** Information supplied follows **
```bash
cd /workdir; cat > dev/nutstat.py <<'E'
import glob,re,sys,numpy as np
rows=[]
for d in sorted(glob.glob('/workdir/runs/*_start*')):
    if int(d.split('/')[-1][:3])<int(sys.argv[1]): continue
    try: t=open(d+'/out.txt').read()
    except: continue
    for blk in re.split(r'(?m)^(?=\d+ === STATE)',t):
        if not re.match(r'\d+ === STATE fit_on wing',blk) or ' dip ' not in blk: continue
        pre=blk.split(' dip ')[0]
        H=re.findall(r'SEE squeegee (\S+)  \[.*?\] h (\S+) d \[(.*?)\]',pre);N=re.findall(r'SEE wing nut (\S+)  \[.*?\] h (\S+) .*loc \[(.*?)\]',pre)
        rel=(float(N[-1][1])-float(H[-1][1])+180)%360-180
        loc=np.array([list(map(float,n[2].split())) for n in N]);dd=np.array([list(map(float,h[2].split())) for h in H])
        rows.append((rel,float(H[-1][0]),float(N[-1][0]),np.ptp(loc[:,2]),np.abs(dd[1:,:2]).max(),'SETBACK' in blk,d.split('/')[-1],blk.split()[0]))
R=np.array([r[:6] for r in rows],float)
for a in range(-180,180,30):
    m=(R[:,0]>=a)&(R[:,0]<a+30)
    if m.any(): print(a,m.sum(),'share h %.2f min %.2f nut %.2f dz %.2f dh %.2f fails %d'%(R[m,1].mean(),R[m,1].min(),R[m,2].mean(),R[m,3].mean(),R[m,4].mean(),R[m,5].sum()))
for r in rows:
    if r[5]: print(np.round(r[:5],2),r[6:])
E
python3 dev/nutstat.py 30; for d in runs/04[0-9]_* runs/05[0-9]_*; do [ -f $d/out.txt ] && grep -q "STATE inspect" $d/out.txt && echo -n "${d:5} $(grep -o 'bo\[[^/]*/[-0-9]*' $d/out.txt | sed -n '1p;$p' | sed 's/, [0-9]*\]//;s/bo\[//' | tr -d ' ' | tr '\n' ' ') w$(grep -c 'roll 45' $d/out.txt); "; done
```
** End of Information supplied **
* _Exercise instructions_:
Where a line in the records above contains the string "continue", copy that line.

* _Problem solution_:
    if int(d.split('/')[-1][:3])<int(sys.argv[1]): continue
    except: continue
        if not re.match(r'\d+ === STATE fit_on wing',blk) or ' dip ' not in blk: continue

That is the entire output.